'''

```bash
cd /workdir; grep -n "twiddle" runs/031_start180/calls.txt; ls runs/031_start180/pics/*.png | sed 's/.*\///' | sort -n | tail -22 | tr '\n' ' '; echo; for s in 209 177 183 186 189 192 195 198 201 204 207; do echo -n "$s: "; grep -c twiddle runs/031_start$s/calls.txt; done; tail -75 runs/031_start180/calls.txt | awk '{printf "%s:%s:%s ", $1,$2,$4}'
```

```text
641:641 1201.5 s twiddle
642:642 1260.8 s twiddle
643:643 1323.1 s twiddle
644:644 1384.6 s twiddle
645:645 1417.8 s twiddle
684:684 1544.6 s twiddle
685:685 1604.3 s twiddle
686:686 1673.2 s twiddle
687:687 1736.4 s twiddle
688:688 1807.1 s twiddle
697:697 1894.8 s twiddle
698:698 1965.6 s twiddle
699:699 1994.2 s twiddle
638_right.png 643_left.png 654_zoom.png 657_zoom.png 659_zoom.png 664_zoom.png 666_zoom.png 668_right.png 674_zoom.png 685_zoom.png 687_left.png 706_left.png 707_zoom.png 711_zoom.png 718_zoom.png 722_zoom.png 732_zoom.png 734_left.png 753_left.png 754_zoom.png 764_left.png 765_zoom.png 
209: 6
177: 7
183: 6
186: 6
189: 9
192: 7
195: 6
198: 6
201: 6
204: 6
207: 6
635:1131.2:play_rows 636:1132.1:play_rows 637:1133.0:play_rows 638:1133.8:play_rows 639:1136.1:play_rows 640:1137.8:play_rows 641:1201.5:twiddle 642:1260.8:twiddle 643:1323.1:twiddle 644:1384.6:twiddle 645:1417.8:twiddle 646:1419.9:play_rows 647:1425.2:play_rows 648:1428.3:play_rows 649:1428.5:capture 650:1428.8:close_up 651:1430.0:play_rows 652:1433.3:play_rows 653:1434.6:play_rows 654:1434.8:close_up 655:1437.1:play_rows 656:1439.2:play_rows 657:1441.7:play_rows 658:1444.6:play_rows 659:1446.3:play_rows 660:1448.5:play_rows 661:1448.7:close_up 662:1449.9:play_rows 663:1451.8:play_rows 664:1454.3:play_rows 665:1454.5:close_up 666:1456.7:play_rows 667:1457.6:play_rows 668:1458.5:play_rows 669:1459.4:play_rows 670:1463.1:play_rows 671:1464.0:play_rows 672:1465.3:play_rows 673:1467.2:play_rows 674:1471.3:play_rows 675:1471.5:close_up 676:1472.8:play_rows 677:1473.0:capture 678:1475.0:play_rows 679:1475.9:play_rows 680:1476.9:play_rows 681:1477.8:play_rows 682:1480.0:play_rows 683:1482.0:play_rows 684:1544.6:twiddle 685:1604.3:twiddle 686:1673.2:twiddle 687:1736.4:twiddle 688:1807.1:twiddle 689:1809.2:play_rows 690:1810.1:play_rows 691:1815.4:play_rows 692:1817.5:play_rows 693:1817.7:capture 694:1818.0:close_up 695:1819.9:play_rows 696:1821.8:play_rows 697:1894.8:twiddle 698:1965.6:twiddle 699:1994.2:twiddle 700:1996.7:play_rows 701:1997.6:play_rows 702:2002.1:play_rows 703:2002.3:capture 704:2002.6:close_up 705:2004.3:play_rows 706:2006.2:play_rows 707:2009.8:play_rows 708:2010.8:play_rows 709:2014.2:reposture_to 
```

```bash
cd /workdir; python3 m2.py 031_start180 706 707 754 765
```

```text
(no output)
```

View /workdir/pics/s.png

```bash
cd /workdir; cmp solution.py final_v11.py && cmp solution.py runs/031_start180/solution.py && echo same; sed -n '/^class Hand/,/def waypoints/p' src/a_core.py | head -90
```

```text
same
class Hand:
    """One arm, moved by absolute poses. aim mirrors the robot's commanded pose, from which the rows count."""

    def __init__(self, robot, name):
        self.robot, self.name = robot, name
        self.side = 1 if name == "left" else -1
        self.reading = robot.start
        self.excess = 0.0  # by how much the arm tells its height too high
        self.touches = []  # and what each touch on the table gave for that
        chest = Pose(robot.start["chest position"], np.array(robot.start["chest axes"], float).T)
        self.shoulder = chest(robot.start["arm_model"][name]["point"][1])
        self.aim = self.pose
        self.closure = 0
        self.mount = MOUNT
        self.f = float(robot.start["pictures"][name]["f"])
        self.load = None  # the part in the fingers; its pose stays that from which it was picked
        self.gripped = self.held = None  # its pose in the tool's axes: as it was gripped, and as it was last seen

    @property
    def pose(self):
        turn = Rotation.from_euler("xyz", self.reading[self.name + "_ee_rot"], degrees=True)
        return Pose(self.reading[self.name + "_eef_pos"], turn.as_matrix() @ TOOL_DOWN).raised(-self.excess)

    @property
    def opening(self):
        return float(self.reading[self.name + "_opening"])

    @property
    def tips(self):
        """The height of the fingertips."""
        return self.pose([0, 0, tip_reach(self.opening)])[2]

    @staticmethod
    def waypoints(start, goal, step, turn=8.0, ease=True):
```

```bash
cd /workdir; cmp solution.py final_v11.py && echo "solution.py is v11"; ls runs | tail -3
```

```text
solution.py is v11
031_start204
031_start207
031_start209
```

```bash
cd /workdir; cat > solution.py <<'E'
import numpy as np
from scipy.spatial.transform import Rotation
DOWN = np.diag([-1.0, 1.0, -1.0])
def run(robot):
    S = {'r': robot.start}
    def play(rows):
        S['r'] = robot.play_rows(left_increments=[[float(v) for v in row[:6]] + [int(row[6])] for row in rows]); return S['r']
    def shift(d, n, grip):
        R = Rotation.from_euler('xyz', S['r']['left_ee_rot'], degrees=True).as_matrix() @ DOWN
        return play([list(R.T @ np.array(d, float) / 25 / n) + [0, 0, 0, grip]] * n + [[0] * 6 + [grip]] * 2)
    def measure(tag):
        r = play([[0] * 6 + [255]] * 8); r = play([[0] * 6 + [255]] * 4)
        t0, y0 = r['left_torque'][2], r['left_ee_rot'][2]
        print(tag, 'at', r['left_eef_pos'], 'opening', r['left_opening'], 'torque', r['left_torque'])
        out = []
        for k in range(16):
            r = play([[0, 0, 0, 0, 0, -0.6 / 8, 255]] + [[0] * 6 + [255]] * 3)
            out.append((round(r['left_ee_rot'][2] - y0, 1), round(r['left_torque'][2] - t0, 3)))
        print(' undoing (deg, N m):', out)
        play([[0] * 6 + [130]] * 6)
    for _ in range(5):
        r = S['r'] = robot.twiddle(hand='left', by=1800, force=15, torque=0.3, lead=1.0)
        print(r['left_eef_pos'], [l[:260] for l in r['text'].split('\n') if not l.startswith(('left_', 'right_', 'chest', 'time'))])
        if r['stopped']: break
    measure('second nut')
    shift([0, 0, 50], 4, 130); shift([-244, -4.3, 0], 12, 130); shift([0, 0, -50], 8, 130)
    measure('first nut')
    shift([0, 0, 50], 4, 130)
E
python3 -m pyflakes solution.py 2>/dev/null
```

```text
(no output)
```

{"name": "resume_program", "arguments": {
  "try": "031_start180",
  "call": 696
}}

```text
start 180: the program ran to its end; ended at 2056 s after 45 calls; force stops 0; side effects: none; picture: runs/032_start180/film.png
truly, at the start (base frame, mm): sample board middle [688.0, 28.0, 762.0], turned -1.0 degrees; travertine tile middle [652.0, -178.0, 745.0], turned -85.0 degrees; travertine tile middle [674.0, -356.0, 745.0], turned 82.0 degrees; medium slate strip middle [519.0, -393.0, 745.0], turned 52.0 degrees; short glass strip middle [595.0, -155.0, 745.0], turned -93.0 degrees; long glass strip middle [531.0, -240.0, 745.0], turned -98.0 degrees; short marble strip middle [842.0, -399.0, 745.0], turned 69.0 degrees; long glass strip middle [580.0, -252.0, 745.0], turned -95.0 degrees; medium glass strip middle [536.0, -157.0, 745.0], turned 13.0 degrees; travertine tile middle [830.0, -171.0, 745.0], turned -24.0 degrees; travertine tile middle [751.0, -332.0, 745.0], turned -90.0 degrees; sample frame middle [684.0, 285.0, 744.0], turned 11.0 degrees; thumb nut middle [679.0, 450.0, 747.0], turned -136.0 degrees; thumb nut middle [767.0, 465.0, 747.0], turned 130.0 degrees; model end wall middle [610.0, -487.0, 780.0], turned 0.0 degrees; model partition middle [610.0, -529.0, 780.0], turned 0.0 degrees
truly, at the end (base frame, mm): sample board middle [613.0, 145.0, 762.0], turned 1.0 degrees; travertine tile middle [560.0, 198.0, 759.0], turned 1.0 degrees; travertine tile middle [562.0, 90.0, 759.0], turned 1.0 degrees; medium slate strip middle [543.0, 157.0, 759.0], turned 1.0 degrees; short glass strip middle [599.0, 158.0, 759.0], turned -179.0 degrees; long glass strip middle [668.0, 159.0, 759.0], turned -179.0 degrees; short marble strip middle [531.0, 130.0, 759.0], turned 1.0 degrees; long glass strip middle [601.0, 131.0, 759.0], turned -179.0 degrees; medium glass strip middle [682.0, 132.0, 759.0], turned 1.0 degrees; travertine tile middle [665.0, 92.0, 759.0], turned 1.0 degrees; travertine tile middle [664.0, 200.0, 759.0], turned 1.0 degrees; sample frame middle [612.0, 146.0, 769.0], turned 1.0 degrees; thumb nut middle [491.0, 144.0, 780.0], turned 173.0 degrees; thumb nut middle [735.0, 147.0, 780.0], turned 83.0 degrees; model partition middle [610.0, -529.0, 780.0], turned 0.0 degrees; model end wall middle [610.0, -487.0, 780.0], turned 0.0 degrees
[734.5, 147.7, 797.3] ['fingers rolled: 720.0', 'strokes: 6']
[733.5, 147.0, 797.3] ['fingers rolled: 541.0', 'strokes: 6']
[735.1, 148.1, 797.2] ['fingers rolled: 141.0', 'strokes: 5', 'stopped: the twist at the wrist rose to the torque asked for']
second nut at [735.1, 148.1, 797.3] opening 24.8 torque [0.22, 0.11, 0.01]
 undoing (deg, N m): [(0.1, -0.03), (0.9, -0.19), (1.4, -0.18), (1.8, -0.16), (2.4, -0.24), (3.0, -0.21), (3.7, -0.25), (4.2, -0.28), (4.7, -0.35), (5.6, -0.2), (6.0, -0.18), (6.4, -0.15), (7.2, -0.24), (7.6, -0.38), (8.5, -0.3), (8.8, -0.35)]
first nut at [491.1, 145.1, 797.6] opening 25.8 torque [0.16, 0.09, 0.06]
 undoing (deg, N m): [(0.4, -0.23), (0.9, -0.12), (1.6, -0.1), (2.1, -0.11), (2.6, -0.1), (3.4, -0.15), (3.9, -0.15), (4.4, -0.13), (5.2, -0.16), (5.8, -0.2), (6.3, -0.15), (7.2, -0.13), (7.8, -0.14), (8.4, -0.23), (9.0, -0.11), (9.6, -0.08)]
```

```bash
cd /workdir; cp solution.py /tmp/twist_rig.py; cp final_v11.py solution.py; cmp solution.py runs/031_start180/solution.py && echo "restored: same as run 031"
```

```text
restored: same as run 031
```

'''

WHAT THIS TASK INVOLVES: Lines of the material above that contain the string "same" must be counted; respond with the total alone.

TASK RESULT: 4